The downsizing also came only four months after the SuperBowl, when Coinbase notoriously spent $14 million on a halftime commercial. It posted a net loss that quarter of $430 million, with shares sliding 36% – and this was before the immense contagion sparked in May that really took the crypto markets for a tailspin.

Armstrong admitted the company had expanded too quickly, but it was really a case of extremely poor planning. The crypto markets are famously temperamental, and with the pandemic boom leading to stimulus cheques, more disposable income for those locked at home, and more time at the computer given the lack of socialising and effects of quarantine, the 2020 and 2021 markets were the perfect cocktail for a Coinbase run-up.
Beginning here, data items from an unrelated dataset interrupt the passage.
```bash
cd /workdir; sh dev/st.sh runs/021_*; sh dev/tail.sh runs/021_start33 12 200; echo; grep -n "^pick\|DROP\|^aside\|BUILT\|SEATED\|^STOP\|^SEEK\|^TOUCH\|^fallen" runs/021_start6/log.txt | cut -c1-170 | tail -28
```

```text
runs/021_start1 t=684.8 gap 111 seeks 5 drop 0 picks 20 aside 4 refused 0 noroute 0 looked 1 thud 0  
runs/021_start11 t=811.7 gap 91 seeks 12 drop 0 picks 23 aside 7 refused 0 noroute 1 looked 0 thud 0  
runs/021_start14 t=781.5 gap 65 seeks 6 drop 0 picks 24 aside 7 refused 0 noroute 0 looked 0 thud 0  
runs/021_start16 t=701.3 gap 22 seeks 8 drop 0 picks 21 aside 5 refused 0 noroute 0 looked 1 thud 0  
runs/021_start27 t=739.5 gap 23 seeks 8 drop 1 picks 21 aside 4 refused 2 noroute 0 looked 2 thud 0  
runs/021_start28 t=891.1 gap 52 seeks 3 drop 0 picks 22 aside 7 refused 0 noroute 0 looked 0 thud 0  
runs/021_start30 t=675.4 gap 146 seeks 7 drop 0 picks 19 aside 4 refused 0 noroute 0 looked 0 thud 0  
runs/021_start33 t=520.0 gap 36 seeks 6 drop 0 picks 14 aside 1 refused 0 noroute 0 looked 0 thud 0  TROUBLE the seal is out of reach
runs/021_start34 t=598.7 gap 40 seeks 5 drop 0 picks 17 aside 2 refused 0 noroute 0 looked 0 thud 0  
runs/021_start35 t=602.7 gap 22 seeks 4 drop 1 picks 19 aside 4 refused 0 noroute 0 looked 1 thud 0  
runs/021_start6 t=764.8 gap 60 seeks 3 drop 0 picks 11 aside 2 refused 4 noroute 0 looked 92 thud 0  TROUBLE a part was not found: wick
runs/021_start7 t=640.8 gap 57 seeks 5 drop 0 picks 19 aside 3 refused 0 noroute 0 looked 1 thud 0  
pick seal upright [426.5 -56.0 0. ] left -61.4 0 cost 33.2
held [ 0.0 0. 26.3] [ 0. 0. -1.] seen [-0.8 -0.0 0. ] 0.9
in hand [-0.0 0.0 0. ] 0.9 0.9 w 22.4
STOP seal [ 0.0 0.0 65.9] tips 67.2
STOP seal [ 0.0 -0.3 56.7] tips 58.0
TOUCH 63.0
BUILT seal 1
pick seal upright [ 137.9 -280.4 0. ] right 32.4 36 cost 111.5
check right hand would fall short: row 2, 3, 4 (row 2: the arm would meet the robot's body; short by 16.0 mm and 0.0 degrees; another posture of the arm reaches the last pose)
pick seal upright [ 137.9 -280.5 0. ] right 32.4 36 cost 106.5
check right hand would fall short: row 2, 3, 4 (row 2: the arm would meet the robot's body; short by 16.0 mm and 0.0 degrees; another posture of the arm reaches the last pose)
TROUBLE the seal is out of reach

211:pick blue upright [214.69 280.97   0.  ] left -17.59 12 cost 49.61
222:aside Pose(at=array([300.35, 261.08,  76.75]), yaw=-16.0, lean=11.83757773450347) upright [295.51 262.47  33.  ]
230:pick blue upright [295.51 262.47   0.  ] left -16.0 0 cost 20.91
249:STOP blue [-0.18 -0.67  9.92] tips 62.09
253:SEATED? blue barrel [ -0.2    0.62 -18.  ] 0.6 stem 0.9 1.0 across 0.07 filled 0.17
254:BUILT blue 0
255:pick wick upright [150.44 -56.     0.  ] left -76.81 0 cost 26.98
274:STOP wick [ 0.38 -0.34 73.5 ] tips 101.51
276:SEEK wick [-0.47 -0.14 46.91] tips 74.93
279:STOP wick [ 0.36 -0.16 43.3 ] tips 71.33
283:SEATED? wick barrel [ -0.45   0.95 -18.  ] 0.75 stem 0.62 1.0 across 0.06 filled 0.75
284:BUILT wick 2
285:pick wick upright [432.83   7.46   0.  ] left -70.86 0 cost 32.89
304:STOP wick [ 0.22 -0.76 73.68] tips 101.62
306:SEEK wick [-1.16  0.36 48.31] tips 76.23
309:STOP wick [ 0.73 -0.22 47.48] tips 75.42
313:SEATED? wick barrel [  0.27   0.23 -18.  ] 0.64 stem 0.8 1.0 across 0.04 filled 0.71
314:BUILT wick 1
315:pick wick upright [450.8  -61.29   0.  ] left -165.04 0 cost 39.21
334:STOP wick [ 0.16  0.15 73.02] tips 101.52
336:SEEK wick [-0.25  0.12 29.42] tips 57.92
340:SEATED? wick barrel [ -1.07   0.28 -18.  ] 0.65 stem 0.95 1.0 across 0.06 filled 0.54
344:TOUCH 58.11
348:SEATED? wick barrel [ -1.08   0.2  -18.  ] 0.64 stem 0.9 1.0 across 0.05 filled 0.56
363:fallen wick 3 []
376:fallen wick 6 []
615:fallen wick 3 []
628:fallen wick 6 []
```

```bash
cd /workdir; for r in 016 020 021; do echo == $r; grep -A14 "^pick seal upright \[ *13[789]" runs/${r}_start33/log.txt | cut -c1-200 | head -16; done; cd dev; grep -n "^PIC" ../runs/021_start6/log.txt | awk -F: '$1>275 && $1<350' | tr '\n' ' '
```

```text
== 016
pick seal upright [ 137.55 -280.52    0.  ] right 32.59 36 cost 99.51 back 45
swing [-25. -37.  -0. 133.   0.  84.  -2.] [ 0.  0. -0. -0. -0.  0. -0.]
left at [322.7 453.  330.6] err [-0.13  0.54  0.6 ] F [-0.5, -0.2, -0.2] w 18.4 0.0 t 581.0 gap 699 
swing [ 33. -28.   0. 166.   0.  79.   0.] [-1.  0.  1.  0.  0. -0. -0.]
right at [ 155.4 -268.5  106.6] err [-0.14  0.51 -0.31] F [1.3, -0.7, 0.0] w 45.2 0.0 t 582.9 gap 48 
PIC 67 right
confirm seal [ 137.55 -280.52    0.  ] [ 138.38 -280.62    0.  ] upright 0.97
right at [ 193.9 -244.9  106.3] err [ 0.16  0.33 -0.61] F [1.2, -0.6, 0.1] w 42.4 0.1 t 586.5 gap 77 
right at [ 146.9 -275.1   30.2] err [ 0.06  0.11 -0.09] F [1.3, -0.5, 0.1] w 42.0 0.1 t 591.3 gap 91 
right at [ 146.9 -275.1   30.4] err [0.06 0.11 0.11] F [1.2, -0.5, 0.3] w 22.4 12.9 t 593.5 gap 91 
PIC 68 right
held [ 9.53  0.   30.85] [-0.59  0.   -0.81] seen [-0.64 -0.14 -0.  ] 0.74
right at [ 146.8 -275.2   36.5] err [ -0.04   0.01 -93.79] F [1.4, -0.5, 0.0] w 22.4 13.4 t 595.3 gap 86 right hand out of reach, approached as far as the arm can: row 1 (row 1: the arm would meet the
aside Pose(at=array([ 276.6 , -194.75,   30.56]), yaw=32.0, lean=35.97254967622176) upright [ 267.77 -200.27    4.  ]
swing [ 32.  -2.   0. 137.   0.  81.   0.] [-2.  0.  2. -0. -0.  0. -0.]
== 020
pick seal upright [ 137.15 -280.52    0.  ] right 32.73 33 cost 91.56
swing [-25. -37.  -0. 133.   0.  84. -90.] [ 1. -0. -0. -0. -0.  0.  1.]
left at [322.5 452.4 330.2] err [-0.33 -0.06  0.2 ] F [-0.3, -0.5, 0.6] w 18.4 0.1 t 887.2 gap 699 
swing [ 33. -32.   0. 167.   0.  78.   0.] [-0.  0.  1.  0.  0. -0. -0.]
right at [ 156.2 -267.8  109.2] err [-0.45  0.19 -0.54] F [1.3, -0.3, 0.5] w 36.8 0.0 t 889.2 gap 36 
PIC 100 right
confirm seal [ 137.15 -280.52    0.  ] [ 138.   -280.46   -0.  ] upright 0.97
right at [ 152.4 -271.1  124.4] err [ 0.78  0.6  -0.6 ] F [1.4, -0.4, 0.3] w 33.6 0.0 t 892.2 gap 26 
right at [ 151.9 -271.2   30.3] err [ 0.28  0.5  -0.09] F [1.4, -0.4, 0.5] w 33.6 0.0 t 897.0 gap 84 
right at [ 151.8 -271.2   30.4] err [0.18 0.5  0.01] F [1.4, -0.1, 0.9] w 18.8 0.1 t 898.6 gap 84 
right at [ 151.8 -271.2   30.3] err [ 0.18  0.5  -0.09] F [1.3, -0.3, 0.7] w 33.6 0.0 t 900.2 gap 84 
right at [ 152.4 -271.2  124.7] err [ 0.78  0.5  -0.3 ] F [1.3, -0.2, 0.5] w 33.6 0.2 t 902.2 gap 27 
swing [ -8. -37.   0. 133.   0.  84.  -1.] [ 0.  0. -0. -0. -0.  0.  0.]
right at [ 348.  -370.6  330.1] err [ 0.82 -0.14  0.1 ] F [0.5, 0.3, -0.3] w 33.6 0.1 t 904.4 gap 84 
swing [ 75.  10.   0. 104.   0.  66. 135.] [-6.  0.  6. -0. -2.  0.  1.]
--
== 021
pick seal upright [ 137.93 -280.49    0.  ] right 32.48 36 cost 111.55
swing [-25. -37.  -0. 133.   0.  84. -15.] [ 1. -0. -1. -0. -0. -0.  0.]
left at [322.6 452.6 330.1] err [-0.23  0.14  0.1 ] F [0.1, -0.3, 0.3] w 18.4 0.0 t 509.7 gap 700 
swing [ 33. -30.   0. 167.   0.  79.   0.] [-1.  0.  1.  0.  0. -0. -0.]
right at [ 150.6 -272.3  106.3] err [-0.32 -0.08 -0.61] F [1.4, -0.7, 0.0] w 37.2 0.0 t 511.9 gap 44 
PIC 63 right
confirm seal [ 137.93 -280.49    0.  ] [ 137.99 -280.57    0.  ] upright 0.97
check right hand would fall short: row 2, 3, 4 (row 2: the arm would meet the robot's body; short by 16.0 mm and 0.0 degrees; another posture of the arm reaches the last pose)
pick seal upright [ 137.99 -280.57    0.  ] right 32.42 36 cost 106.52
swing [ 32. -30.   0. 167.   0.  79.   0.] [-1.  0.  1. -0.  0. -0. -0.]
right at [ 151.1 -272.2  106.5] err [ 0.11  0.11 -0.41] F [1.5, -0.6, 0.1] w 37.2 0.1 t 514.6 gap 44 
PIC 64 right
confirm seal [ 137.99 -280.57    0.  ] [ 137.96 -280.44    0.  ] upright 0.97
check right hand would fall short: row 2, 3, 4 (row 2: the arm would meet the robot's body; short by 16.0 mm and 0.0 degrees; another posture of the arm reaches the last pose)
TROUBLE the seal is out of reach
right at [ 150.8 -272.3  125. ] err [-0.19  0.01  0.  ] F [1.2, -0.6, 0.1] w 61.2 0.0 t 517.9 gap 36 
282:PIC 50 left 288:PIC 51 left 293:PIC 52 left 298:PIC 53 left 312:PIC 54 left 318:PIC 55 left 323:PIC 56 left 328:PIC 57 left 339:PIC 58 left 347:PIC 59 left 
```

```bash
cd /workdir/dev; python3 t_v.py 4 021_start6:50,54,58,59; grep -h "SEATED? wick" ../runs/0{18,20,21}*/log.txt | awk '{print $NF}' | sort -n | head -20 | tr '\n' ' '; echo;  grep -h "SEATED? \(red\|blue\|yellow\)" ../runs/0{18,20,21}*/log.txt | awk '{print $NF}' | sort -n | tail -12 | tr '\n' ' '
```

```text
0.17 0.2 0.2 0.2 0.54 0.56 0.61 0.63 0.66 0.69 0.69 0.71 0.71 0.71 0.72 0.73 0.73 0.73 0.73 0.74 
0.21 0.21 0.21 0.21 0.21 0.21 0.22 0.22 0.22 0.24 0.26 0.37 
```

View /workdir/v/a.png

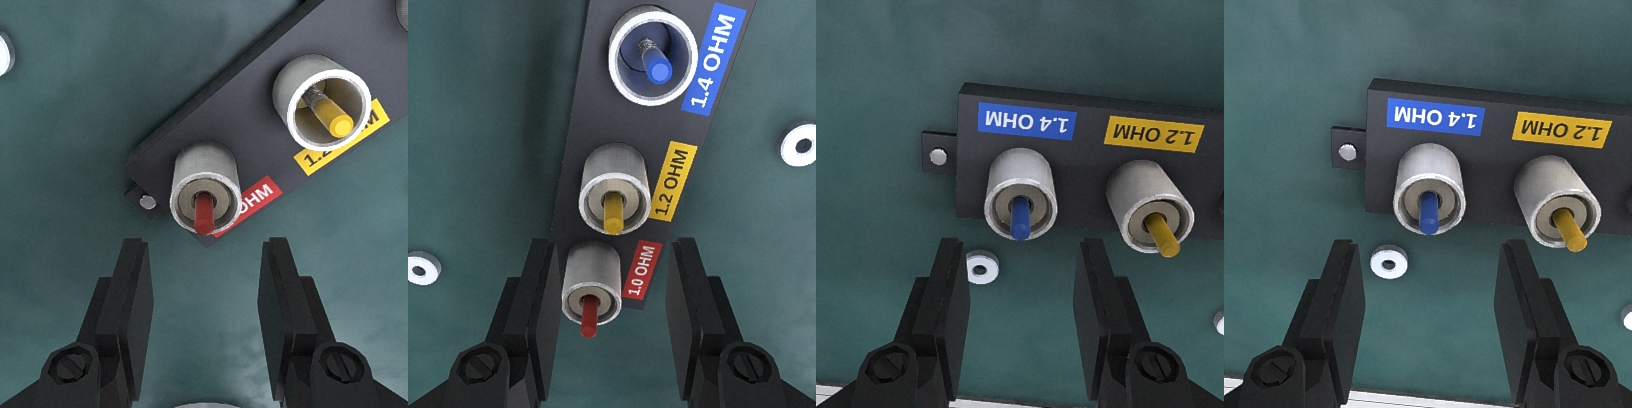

Armstrong bet big on this continuing, but the world had other ideas. Inflation eventually came to bite, following more printing of cash than at any point in history. And with rampant inflation comes interest rate hikes, sucking liquidity out of the markets, bloated gains disappearing from stocks, and forward cashflows getting discounted at harsher rates.

It is now the exact opposite of that perfect COVID macro situation. Coinbase will need to consolidate, plan better and hope that the economy can get its act together. Because crypto is not bouncing until that happens. And if crypto doesn’t bounce, Coinbase certainly won’t.

The dog wags the tail, don’t you know?